The eight-year-old firm was hit with a foreclosure suit in October and sought bankruptcy protection in December for itself and the entities with equity stakes in the development. Last year, after the state kicked in $55 million in infrastructure work, Zackson claimed to be on track to deliver 900 affordable units in 2026.

The second phase of the project, which doesn’t even have zoning approvals, calls for 1.8 million square feet of mixed-income housing, 744,000 square feet of office and 143,000 square feet of retail. The firm is looking for new investors. Send your thoughts to eengquist@therealdeal.com.

A thing we’ve learned: Bill Weidner, who runs a Local Law 152 inspection business with his brother, a master plumber, also has a real estate podcast called Realty Speak. I joined Ann Korchak of the Small Property Owners of New York as a guest on the latest episode to talk about rent-stabilized housing and other New York real estate topics. It’s also on Spotify and Apple Podcasts.

Elsewhere…

My colleague Liz Cryan reported that Related Companies CEO Jeff Blau said a new city law requiring bird-friendly glass added $2 million to the cost of a city-funded affordable housing project. Blau’s point seemed to be that the city was working at cross-purposes.

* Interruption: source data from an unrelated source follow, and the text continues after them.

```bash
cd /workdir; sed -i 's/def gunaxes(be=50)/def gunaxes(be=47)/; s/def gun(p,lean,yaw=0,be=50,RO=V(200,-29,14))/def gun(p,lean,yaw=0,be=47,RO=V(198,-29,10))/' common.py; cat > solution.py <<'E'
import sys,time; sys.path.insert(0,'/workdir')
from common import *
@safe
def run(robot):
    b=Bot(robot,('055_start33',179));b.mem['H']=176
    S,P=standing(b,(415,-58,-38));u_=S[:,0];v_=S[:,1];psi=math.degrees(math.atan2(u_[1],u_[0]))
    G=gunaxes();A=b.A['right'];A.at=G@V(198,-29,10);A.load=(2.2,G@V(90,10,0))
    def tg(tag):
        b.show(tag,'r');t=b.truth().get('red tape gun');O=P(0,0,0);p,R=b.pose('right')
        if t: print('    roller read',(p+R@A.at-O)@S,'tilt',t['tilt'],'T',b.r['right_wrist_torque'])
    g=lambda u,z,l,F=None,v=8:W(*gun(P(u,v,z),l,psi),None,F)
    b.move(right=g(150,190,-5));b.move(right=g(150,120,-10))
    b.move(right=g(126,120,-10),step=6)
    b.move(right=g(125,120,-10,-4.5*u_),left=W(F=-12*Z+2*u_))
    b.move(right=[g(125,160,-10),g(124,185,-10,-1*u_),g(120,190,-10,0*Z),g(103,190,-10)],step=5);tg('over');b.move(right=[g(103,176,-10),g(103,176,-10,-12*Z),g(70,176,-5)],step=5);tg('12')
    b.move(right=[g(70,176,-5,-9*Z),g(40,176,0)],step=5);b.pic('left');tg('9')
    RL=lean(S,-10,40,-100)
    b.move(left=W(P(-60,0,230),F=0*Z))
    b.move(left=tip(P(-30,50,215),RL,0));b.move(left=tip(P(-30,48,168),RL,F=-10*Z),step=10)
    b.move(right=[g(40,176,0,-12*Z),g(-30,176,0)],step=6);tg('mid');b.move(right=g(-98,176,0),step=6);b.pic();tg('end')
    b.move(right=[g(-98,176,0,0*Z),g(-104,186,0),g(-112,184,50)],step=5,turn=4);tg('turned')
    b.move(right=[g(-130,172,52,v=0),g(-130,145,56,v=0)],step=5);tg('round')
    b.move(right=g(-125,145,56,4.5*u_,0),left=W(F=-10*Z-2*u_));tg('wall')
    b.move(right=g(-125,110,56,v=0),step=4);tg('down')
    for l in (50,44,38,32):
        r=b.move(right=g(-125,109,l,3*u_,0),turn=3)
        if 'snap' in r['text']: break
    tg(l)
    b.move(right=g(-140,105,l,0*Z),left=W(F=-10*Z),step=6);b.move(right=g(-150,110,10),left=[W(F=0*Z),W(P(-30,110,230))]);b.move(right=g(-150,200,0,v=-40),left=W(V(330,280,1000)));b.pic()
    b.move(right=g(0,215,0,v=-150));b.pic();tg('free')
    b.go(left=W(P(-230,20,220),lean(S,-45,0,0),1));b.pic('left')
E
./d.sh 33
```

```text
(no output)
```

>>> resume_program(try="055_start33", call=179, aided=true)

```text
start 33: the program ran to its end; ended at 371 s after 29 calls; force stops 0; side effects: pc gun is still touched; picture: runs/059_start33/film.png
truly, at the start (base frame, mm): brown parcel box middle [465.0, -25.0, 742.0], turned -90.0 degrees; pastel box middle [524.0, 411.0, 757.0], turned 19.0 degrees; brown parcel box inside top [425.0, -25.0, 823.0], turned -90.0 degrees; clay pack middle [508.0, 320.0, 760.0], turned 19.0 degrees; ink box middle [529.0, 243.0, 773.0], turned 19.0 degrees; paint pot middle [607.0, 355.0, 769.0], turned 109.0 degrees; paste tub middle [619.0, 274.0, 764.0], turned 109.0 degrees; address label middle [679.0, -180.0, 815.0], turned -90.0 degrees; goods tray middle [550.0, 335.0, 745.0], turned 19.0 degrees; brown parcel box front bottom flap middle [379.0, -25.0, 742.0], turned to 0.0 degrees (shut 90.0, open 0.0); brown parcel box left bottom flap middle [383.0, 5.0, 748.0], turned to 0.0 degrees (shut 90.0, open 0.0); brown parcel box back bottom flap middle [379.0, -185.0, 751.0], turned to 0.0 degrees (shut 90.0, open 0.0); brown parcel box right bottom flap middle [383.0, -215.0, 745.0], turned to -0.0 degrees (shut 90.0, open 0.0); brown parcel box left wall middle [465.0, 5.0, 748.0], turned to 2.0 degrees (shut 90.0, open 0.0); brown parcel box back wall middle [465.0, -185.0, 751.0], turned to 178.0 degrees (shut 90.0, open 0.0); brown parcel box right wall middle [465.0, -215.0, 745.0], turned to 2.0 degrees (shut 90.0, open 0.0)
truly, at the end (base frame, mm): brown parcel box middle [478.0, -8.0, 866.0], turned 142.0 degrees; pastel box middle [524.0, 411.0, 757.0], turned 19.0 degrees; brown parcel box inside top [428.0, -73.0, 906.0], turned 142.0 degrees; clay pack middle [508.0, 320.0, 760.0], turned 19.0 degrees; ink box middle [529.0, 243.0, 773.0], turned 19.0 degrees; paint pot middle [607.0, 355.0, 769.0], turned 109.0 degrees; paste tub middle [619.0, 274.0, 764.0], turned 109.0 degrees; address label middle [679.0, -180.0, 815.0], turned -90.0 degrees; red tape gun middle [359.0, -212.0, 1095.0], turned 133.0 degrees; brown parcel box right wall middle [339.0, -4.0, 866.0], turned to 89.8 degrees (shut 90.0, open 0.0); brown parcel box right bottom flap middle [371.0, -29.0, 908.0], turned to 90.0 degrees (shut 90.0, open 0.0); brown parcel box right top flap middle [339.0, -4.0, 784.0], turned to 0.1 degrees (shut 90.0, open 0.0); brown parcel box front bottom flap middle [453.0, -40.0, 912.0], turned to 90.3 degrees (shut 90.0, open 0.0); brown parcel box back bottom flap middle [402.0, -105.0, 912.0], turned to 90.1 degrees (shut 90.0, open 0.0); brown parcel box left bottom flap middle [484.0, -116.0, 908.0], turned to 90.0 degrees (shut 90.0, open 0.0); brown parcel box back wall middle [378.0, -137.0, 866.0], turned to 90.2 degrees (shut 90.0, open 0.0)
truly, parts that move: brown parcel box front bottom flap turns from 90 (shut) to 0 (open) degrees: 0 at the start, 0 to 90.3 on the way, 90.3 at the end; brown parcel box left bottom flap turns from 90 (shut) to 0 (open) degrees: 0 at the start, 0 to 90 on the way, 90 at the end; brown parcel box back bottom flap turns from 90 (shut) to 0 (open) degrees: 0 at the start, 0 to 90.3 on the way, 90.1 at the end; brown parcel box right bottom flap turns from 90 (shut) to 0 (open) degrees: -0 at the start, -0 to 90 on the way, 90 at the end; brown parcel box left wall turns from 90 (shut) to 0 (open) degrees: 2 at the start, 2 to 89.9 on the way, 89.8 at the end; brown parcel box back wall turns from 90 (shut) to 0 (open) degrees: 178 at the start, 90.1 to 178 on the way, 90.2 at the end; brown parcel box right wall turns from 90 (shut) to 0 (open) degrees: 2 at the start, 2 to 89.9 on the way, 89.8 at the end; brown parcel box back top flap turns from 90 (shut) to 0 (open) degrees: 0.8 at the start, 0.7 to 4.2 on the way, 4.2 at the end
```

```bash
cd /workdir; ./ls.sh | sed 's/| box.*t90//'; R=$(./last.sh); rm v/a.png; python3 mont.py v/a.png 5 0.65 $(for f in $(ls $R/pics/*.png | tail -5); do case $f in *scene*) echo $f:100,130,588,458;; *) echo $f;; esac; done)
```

Another question is whether that $2 million could have saved more birds if spent some other way. Cats kill an estimated four times more birds than windows do (see the chart below from New Hampshire Audubon). Perhaps spending $2 million to neuter 15,000 cats would be better for birds.

That math is not going to persuade any volunteer who partakes in the heartbreaking task of collecting dead birds from sidewalks beside glass buildings.

Politicians also have a hard time putting efficiency before emotion. I have yet to hear one suggest that the billions of dollars spent on sidewalk sheds to comply with the city’s draconian facade statute could be used to save more lives than Local Law 11 does.

No elected official wants to be blamed for the death of another Grace Gold, even if the alternative is 10 deaths — blamed on someone else.

Closing time

Residential: The top residential deal recorded Thursday was $19 million for a 6,850-square-foot house at 78 Morton Street in the West Village. Jeremy V. Stein and Kat Trappe of Sotheby’s had the listing.

Commercial: The top commercial deal recorded was $30 million for 12,552 square feet of vacant commercial land at 539 West 54th Street in Hell’s Kitchen.

New to the Market: The highest price for a residential property hitting the market was $13.5 million for a 4,678-square-foot condominium unit at 158 Mercer Street in Soho. Jim St. André, Trevor Stephens and Michael Maniawski of Compass have the listing.

Breaking Ground: The largest new building permit filed was for a proposed 52,660-square-foot, eight-story, 60-unit project at 3070 Williamsbridge Road in the Bronx. Panagis Georgopoulos filed the permit on behalf of Floriand Lulaj.